The Health Secretary, Jeremy Hunt, apologised on behalf of the Government and the NHS to the families of patients involved. The Trust is being investigated by police over the deaths of eight mothers and babies.

Mr Prior told his board: “We can have no confidence, I think, not just at Morecambe Bay but across many more hospitals, that we have done a proper job.” He also admitted to the BBC that the CQC was “not set up then, and we’re not fully set up now, to investigate hospitals”.

Mr Hunt told the Commons that the failings at Morecambe Bay had been “a terrible personal tragedy for all the families involved”. “A culture in the NHS had been allowed to develop where defensiveness and secrecy were put ahead of patient safety and care,” he said. “I want to... ensure this kind of cover-up never happens again.”

Names of those accused of a cover-up within the CQC were removed from the independent report, commissioned by the watchdog and carried out by management consultants Grant Thornton.

But Mr Hunt said that neither he nor the chair of the CQC had wanted the names to be redacted and may now ask the Information Commissioner to rule on the decision. “There should be no anonymity, no hiding place, no opportunity to get off scot free for anyone at all who was responsible for this.”

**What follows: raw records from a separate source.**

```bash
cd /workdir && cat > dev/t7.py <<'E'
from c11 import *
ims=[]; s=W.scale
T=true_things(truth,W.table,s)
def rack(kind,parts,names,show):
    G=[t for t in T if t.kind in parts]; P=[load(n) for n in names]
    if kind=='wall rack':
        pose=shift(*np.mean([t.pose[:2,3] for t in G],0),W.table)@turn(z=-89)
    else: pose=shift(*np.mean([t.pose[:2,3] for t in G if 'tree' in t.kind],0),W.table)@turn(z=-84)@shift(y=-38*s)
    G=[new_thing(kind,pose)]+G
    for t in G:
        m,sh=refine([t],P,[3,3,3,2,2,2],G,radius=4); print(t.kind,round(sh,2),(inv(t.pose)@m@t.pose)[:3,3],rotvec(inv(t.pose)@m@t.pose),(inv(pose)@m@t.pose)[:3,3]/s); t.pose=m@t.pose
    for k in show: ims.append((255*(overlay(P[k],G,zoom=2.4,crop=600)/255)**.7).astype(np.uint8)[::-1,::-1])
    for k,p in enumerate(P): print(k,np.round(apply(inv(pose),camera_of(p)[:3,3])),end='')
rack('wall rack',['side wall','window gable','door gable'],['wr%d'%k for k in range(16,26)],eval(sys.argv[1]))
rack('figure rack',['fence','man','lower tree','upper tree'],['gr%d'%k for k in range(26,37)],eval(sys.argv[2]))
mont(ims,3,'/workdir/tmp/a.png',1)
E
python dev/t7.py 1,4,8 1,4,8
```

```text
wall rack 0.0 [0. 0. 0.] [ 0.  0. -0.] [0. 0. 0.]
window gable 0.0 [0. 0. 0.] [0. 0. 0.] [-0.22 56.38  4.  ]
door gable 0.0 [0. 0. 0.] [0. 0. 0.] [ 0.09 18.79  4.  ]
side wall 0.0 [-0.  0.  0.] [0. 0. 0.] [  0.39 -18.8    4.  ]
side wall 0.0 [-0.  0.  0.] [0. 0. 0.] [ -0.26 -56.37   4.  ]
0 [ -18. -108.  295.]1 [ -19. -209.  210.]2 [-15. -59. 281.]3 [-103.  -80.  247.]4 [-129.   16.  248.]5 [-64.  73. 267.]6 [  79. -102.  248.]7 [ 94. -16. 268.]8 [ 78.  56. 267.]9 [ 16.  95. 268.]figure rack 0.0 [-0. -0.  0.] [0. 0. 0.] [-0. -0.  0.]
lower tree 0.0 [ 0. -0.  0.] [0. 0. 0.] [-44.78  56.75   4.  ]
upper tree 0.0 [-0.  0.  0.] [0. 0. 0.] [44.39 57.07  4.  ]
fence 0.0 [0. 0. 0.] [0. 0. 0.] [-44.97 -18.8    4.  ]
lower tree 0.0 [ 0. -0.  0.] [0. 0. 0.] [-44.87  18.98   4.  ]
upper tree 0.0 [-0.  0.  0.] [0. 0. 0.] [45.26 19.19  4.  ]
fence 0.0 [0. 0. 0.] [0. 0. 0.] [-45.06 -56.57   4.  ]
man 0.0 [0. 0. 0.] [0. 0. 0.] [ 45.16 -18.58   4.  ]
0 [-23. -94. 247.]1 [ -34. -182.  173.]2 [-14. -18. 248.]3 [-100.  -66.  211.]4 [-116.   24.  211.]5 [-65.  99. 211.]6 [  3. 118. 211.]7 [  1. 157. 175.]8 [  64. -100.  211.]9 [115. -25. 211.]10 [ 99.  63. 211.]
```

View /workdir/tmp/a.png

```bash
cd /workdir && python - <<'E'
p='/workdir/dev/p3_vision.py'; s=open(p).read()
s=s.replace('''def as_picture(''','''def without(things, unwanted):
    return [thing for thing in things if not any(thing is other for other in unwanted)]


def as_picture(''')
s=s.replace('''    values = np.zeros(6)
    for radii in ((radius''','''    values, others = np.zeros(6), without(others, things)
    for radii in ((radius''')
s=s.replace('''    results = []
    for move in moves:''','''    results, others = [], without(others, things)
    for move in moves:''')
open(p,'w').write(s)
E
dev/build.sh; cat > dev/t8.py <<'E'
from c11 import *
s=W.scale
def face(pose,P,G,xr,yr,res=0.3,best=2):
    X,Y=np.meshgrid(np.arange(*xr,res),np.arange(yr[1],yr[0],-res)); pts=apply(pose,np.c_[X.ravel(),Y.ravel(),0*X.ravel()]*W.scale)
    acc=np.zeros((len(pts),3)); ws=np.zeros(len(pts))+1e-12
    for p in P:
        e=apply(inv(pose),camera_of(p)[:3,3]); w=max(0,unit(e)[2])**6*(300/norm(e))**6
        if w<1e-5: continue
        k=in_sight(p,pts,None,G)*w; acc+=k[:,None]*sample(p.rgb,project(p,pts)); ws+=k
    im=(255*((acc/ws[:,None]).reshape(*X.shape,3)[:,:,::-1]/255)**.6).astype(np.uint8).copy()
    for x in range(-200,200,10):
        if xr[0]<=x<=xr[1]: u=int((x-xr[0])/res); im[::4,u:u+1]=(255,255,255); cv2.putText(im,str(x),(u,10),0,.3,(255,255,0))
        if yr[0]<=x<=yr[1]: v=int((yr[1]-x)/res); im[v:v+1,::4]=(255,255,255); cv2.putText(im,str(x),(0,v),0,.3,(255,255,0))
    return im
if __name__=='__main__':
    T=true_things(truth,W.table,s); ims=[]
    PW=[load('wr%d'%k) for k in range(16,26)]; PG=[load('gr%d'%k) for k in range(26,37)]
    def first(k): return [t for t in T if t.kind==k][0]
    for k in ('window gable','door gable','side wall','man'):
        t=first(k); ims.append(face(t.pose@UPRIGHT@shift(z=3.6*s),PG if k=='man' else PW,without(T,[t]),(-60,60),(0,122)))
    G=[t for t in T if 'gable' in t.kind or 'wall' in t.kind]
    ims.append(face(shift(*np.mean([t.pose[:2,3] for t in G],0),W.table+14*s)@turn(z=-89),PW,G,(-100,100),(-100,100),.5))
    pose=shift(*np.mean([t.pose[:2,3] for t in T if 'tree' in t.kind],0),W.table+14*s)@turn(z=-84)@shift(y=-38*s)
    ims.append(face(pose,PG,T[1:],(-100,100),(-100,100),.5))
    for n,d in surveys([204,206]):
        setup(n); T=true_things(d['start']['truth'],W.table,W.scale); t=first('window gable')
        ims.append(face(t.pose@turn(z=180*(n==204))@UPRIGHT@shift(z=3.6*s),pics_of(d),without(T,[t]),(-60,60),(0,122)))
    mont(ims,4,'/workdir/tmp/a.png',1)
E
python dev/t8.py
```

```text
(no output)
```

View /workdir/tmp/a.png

The CQC is understood to have received legal advice that naming names would be a breach of the Data Protection Act. However, Ben Bradshaw, Labour MP for Exeter, said that the names should be released under the act’s public interest exemption rule. “There are clear and explicit exemptions to the act when it comes to ‘protecting members of the public from dishonesty, malpractice, incompetence or seriously improper conduct or in connection with health and safety’,” he said.

Mr Hunt has asked that the CQC look into the allegations of a cover-up and report back to him on exactly what advice the CQC were given that led them not to publish the names.

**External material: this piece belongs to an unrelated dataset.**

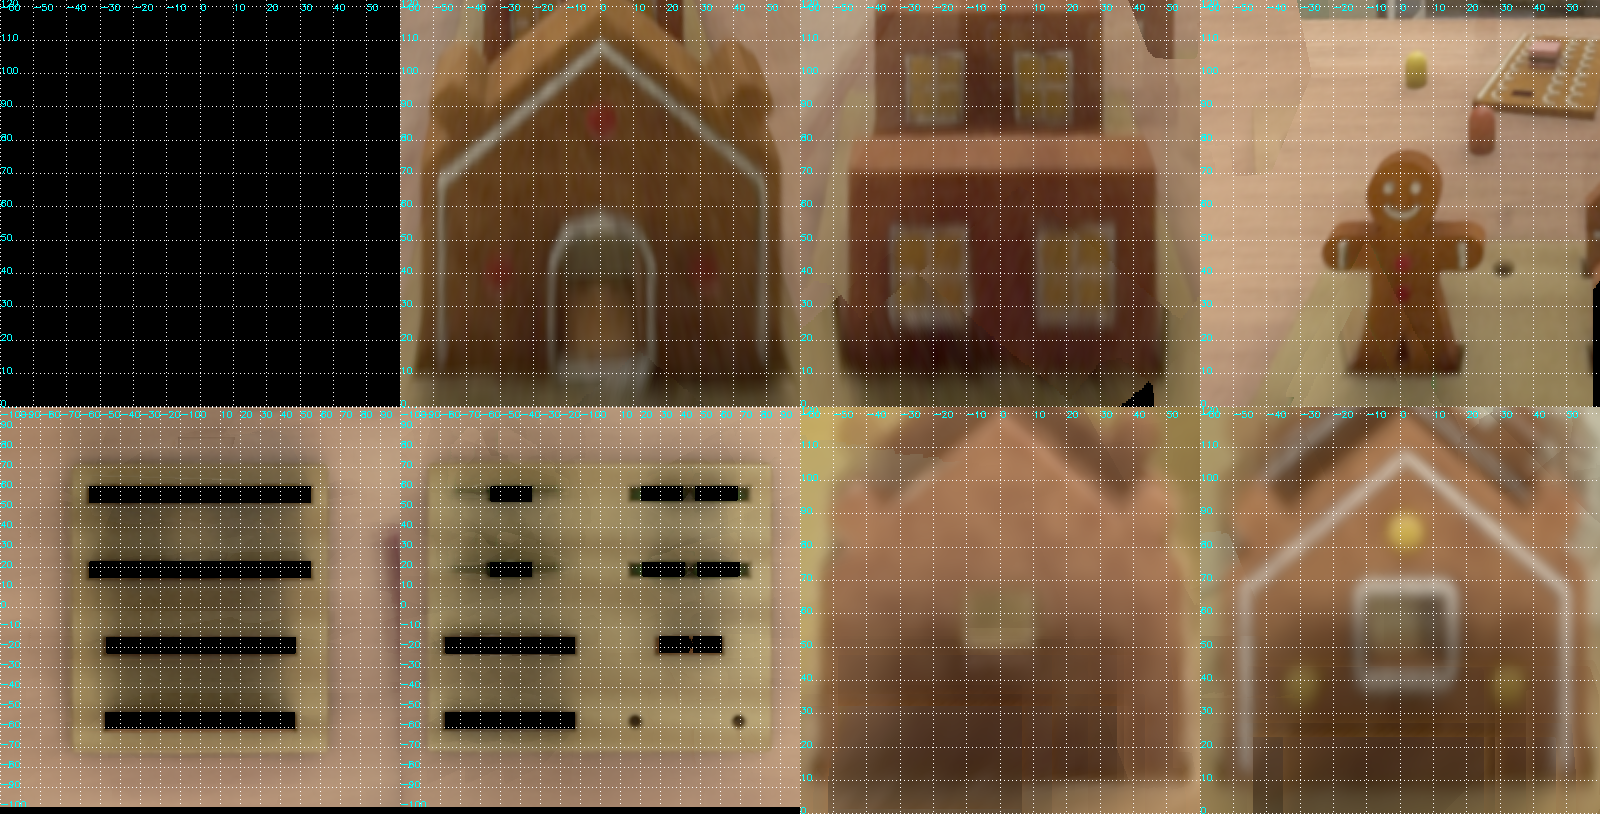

Mr Prior, who took charge of the CQC four months ago, told the BBC: “I have known for the last three months that we were not fit for purpose at all when it came to hospital inspections and that we had to fundamentally change the way we’re doing it.” He said that hospital inspections had previously been done by people with no medical expertise, including members of the fire service.

The CQC’s former chair, Dame Jo Williams, resigned in September and its chief executive, Cynthia Bower, left in February. Mr Prior said the former board had been “totally dysfunctional”.

The NHS’s chief medical officer, Sir Bruce Keogh, is currently investigating 14 hospitals that have seen persistently high mortality rates.

Prime Minister David Cameron’s spokesman insisted the Government had already taken “very clear, strong action” to reform the CQC.

“What occurred was... deeply disturbing and appalling,” the spokesman said.

Peter Walsh, chief executive of Action Against Medical Accidents, said that those responsible for the cover-up should not have been allowed to leave “with an unblemished record”.

Case study: ‘It embodies all that’s wrong with the NHS’

James Titcombe and his wife, Hoa, arrived at the Furness General Hospital at Morecambe Bay, Cumbria, on 27 October 2008. Their son, Joshua, was born that morning.

Nine days later, Mr Titcombe, a nuclear engineer from Barrow-in-Furness, watched his son die. Midwives and medical staff at Furness General failed to detect and monitor an infection, which became so serious that Joshua had to be transferred for intensive care at two different hospitals.

He died on 5 November. “We repeatedly asked why he didn’t need antibiotics and were reassured that he seemed fine and there was no reason to give them to him,” Mr Titcombe said.

He has led the campaign for a public inquiry into “serious systemic failures” at the University Hospitals of Morecambe Bay Trust which manages Furness General. Today he called reports of a cover-up at the Care Quality Commission “shocking”. “It embodies everything wrong with the culture in the NHS,” he said.